高德 David Joel Cohen

國立臺灣大學人類學系暨研究所副教授
學歷
- 美國哈佛大學人類學系博士(2001)
- 美國哈佛大學東亞地區研究碩士(1989)
- 美國哈佛大學人類學系學士(1986)
經歷
- 國立臺灣大學人類學系暨研究所副教授(2020/8~迄今)
- 國立臺灣大學人類學系暨研究所助理教授(2015/2~2020/7)
- 美國波士頓大學考古學系考古學兼職助理教授(2006/2~2013/8)
New Perspectives on the East Asian Upper Paleolithic-Early Neolithic Past
My archaeological research over the past two decades has centered on applying more anthropologically-based theoretical orientations to better understand the East Asian archaeological record of revolutionary behavioral changes in prehistory. I look at such questions as the origins of behavioral modernity, how humans adapted to the Last Ice Age through new technologies, symbolic systems, and information exchange networks, how Upper Paleolithic hunter-gatherers 20,000 years ago in South China invented the world’s first pottery (rather than Neolithic farmers, as previously assumed), and how mobile foragers for the first time in human prehistory, around 10,000 years ago, settled into villages and became farmers. This work is multidisciplinary at its core and involves long-term collaborations with international teams of colleagues both in the field and in the lab that allow us to apply innovative excavation and analytical methodologies, such as combined systematic radiocarbon dating and geoarchaeological soil micromorphology or the techno-functional approach in lithic analysis.

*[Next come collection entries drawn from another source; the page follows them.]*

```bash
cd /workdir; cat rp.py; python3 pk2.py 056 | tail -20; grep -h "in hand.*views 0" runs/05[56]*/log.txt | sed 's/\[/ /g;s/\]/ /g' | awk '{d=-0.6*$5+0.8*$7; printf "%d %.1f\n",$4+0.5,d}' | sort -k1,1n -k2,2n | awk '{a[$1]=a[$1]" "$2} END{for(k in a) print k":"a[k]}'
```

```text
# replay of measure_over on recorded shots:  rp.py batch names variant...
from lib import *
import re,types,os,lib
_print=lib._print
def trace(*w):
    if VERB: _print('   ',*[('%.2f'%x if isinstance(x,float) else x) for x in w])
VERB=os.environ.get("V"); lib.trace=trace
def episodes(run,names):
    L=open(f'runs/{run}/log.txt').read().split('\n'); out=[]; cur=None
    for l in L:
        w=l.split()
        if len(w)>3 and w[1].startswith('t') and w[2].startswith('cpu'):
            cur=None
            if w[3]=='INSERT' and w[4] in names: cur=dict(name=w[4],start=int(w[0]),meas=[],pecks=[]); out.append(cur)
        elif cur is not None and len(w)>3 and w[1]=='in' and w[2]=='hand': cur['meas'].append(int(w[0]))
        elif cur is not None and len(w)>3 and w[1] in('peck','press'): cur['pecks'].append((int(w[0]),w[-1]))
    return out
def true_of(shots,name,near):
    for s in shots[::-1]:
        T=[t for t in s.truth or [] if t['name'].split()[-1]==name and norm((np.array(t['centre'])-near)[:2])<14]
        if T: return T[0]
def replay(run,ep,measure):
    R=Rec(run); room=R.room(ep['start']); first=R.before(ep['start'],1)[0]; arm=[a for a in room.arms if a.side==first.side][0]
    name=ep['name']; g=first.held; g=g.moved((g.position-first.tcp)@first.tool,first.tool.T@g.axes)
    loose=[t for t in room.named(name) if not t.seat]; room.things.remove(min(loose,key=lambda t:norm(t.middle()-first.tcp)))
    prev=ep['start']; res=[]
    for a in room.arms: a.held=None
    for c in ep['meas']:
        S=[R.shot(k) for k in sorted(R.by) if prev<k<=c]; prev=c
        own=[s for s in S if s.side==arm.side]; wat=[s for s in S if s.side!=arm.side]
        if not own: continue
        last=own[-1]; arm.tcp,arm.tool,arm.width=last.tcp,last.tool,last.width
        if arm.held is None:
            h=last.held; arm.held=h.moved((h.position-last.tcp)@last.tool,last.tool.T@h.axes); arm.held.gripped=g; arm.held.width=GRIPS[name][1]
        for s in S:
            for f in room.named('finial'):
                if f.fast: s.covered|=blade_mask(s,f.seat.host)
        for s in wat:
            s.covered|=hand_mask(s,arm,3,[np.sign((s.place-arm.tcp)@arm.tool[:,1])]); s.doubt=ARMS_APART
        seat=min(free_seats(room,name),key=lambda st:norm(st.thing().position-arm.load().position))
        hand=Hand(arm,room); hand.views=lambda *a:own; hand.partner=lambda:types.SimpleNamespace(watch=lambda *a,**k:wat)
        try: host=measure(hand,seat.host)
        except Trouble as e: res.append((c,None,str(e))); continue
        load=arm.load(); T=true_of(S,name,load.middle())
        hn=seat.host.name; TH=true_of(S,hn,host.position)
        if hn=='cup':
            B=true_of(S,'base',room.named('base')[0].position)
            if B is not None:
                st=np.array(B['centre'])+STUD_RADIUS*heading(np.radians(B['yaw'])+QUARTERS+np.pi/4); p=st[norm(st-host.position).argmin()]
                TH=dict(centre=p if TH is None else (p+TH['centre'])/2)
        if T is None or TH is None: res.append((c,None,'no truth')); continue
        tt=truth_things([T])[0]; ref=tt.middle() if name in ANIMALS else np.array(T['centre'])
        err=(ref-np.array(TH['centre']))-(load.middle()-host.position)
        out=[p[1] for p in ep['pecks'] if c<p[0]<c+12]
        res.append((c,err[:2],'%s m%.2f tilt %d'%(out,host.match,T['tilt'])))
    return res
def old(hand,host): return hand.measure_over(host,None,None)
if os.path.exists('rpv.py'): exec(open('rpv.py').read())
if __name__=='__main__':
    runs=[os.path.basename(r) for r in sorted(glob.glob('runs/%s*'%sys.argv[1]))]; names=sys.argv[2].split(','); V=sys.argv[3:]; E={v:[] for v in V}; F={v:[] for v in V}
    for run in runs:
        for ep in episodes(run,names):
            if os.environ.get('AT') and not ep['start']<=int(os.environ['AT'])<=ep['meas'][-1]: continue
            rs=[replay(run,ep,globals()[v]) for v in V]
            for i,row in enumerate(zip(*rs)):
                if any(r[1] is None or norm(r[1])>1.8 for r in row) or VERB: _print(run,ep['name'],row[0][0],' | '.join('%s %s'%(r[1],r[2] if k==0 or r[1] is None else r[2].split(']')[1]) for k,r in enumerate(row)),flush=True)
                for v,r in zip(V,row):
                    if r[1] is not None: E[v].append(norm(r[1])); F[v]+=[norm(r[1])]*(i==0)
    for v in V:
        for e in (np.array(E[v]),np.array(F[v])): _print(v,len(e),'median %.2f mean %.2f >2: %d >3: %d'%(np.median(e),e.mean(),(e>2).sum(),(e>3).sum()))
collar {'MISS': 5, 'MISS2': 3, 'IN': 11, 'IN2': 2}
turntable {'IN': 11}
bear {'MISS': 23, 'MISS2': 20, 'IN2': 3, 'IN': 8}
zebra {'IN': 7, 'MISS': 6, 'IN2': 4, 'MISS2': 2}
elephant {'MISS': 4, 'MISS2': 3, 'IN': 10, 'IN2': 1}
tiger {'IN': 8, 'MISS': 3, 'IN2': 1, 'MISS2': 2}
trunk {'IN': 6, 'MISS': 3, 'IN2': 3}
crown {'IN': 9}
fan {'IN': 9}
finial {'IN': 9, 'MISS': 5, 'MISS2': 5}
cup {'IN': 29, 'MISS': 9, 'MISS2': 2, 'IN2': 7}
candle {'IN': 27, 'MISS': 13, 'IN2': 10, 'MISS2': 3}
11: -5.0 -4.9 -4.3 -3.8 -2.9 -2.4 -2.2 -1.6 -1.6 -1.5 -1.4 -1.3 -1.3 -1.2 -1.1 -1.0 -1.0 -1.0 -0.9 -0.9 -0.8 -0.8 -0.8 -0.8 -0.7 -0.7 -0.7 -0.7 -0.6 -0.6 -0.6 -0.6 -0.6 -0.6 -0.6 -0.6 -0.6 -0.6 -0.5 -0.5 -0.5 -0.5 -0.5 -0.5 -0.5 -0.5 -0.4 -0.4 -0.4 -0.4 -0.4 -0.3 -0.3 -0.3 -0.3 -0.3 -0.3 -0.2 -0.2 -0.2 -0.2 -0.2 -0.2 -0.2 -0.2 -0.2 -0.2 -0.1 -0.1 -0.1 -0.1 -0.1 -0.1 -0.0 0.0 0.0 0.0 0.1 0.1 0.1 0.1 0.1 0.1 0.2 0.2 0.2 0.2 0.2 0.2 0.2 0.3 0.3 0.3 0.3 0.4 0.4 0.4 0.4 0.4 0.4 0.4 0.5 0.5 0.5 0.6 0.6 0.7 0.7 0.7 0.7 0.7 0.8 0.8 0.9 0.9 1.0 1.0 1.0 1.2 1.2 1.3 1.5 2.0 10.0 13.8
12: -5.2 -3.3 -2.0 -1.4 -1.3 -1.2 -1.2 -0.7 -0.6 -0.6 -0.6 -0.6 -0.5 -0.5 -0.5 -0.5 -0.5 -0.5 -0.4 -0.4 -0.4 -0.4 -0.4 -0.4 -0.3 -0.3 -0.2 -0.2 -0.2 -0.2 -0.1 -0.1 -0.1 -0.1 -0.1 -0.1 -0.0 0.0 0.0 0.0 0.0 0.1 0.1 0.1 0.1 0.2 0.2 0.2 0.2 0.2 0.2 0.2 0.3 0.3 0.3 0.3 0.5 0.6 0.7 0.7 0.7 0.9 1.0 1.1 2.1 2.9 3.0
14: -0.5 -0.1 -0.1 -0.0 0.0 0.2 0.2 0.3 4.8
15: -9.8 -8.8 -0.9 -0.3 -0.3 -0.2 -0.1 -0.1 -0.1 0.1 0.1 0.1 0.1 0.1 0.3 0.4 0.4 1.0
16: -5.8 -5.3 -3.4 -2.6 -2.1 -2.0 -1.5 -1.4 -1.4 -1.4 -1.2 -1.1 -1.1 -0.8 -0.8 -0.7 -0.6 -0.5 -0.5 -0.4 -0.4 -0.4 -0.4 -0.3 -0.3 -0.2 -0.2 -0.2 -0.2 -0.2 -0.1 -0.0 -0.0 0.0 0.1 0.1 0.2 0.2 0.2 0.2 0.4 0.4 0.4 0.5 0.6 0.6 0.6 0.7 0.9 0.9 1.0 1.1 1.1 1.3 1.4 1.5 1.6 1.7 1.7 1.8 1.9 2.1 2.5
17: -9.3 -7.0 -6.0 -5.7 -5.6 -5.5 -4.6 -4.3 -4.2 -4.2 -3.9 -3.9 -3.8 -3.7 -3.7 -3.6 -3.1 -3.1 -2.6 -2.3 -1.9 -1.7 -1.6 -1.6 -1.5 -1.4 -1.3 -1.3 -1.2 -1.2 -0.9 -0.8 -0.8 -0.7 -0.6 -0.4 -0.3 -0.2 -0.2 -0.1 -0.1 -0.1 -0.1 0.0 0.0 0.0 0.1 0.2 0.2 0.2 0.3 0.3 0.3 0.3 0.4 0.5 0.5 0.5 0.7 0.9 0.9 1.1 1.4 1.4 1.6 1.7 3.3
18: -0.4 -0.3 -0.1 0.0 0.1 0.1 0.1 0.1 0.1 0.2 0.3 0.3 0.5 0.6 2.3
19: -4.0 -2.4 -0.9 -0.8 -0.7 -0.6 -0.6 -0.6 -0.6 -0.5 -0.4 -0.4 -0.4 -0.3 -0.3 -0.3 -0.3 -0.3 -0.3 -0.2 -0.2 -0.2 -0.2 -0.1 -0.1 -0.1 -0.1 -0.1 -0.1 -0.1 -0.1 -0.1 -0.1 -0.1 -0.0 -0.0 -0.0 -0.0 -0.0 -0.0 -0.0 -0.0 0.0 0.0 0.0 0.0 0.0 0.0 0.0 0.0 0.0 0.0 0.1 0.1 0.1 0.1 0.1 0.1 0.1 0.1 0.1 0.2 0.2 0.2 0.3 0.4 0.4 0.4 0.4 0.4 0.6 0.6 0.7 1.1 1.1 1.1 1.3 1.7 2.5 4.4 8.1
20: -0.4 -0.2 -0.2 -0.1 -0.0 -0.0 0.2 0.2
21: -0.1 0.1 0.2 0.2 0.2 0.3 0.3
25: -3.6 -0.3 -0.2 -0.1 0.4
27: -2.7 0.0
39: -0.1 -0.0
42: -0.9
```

As a result, my work has been able to challenge prior ideas concerning two of humankind’s great behavioral changes—the “Upper Paleolithic Revolution” and the “Neolithic Revolution.” This research not only is changing worldwide understanding of these revolutions, but equally importantly, it exposes Euro-centric and other biases underlying archaeology’s supposed “universal” models of cultural evolution. My research has helped make clear that many previous understandings of prehistory clearly require re-evaluations that better incorporate the East Asian archaeological record, and that the East Asian archaeological record clearly requires new, more behaviorally-oriented, anthropological approaches to build our explanatory frameworks rather than relying on traditional, typologically-based approaches. By doing so, we can gain truer and broader perspectives through which to better understand the Paleolithic-to-Early Neolithic foundations of the present-day world’s shared, human adventure.
得獎感言
The research efforts behind this award are not just mine alone, and so I first must say that I am extremely grateful to my international collaborators who over the decades have shared their knowledge, amazing capabilities in archaeology and the sciences, humor, and friendship and especially to my mentor and friend, the late Prof. Ofer Bar-Yosef (Harvard), for showing me what being a good archaeologist is all about. To my research partners in China, thank you for being gracious hosts and good friends and for letting me join with you in your pursuits of knowledge about the past. Thank you to the NSTC and taxpayers of Taiwan for your willingness to fund my international research, to my colleagues in the Department of Anthropology at NTU for helping guide this foreigner through Taiwan academic life, and to my family for their understanding and support.